As I did with The Crescent Empire, I’d run sessions with just Ifri characters. The book has cool looking new talents, magic, and backgrounds. However, each time I’ve run 7th Sea, and I think that’s a dozen and a half sessions, I wrestle with the system. Something doesn’t quite click for me, despite reading through the mechanics multiple times. It may just not fit with my style; I hope not. Before I run 7th Sea again I want to watch or play with an experienced GM to learn how they handle things.

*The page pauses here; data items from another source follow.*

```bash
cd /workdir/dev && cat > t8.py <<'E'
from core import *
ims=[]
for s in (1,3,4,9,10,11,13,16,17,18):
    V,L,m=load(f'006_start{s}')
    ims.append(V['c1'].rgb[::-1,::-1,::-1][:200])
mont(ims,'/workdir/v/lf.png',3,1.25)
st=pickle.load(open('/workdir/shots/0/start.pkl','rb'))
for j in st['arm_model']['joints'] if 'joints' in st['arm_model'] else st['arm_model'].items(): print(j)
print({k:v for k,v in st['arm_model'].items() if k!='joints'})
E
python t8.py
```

Legacy: Life Among the Ruins
I dig this generational PbtA game, but it really needs long play. I did a four session game this year, which wasn't nearly enough time to explore that world. We compressed our ages and I think we still only rolled to the next age once. Legacy has a different dynamic and rhythm. I didn’t get a handle on it in our handful of sessions. It might be worth slotting into one of my Quarterly campaigns in 2019.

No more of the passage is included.